Can we prove $ Aut(S_g) , g \geq 2 $  is finite in the following way ? I was trying to prove that $ Aut( S_g $), g$ \geq 2 $ [ orientation preserving isometries ] is finite in the following way :
For fixed $M $ ( positive ) there are finitely many , say $ k $ number of simple closed geodesics ( with repeated multiplicities ), say $c_1...c_k $ with length $\leq M$. Consider the group $Aut(S_g$) acting on this finite set $S$ of geodesics ( it acts, since an isometry preserve the length of geodesics ). Now the number of permutations of $S$ is $k!$ ( k-factorial ). So, if we can prove that :
Lemma : An automorphism of surface of genus $\geq 2 $ is fully and uniquely determined by its action on finitely many ( say $k$ ,depending on genus g ) simple closed geodesics ( forming the set $S$ ),
then we can have only $k! $ permutations of $S$ and hence we would have only at most $ k! $ distinct automorphism of $ S_g$, if the Lemma is true . Is the lemma true and easily provable ? Or is there any other way to prove the main question ( $ Aut(S_g) $  is finite ) ?

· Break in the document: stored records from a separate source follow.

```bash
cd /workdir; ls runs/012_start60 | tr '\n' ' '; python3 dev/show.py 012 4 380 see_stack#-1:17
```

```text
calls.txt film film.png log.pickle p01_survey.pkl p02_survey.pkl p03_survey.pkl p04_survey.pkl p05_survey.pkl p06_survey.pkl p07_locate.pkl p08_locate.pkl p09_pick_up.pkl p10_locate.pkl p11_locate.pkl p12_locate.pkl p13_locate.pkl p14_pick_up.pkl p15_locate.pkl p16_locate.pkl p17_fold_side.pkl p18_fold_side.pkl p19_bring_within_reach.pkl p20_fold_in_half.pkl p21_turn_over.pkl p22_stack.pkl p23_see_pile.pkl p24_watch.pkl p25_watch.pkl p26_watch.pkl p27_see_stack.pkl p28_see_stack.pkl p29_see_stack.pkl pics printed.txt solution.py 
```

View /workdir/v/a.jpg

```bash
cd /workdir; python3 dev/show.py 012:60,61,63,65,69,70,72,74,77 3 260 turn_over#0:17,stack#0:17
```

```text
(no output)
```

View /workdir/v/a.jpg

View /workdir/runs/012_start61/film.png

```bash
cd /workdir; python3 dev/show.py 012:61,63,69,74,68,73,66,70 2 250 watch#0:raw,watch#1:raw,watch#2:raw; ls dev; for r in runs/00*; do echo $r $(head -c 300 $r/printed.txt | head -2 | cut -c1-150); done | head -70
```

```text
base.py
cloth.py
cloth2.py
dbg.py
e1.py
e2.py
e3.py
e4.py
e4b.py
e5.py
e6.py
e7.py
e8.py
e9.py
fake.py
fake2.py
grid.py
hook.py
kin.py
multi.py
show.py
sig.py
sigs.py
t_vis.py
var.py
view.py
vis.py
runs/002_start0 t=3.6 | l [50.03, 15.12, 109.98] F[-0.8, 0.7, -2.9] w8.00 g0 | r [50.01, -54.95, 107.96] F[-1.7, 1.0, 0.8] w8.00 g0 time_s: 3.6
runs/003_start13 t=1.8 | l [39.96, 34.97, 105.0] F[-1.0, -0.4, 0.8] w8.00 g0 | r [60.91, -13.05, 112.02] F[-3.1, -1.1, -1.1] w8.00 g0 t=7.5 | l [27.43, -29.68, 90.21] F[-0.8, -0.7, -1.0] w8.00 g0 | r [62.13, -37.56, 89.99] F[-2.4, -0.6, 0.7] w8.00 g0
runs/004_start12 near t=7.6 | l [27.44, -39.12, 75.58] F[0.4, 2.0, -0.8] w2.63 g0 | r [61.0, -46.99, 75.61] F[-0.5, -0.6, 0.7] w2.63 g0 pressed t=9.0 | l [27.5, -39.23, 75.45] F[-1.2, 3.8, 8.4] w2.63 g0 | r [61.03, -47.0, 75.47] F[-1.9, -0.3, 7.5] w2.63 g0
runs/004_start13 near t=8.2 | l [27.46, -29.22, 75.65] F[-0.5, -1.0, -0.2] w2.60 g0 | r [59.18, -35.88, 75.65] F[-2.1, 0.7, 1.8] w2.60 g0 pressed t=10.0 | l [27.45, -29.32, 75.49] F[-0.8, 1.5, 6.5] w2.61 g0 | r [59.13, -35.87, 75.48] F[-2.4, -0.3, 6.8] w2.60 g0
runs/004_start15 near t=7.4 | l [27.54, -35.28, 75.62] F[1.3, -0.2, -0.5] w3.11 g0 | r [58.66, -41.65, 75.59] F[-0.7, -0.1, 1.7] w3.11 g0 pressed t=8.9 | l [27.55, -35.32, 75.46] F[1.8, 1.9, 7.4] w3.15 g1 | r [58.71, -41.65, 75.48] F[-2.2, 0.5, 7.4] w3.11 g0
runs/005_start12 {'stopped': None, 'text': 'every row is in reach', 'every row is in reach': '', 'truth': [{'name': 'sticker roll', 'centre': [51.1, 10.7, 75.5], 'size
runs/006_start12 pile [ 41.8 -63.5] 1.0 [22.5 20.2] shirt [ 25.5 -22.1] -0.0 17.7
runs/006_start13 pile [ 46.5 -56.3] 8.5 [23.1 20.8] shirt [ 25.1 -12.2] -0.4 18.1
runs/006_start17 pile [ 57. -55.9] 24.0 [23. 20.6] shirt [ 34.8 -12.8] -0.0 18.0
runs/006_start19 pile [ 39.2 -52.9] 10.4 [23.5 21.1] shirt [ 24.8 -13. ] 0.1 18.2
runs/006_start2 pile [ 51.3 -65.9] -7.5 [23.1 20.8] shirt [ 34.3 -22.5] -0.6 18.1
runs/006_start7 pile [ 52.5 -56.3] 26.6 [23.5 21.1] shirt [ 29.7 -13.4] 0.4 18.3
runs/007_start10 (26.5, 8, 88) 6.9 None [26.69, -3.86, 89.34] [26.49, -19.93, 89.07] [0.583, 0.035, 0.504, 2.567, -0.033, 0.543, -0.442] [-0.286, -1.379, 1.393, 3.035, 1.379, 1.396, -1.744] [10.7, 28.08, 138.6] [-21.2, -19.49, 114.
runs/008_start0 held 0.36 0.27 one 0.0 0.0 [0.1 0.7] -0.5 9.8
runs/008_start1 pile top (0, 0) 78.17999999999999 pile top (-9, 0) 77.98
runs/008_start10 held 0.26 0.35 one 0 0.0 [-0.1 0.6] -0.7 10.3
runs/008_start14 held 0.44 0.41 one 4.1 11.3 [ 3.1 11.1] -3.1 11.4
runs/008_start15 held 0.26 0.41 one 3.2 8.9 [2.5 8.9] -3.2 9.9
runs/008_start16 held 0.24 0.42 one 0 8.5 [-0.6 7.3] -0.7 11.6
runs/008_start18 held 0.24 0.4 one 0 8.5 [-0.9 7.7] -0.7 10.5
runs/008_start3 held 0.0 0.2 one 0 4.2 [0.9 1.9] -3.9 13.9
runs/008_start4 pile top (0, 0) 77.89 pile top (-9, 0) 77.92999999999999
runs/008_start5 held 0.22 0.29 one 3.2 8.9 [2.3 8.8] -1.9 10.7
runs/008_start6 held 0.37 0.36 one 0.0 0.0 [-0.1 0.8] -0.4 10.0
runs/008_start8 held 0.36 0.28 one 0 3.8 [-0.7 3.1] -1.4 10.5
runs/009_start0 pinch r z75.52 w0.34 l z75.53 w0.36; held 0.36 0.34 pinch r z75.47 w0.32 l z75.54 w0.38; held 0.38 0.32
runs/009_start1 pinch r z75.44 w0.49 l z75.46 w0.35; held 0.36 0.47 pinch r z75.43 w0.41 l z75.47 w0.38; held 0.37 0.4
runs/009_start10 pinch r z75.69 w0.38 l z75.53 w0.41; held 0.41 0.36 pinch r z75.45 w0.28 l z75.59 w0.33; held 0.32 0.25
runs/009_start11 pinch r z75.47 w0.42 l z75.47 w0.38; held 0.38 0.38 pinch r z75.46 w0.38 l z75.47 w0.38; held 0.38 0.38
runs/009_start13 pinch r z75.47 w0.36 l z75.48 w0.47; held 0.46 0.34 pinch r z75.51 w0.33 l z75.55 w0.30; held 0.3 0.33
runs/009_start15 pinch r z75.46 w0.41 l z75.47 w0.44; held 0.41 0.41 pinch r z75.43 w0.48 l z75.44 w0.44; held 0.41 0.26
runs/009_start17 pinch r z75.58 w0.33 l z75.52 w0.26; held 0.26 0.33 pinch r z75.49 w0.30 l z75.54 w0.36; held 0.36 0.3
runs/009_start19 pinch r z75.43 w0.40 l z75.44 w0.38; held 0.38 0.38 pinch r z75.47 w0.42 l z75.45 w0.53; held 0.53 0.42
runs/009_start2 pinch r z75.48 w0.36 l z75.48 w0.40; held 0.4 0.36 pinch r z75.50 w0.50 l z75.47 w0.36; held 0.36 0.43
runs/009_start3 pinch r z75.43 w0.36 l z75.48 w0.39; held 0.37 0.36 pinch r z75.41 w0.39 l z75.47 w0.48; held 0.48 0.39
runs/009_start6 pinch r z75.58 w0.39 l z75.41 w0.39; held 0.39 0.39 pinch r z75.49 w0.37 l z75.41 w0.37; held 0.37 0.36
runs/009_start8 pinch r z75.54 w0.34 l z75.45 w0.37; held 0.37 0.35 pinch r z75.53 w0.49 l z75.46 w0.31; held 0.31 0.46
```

 A: The answer is yes.  It's a little easier if we consider oriented geodesics (which is fine for your argument).  Let $\alpha$ and $\beta$ be two oriented simple closed curves on $S_g$ that intersect once.  Let $a$ and $b$ be geodesics that are homotopic to $\alpha$ and $\beta$, respectively.  Then $a$ and $b$ only intersect once, say at a point $x \in S$.  Now let two isometries $f_1,f_2 : S \rightarrow S$ be given.  Assume that $f_1(a) = f_2(a)$ and $f_1(b) = f_2(b)$ (as oriented geodesics).  I claim that $f_1=f_2$.  Indeed, it is clear that $f_1(x)=f_2(x)$.  Moreover, if $v$ is the unit tangent vector at $x$ pointing in the direction of $a$ (remember, $a$ has an orientation), then we also know that $f_1(v)=f_2(v)$.  Since an element of $SO(2)$ is determined by its value at a single non-zero vector, this implies that both the values and the derivatives of $f_1$ and $f_2$ agree at $x$, and a standard result of Riemannian geometry (using the exponential map) says that then $f_1 = f_2$.
This implies that you can take $S$ to be the set of all geodesics whose lengths are at most the lengths of $a$ or $b$.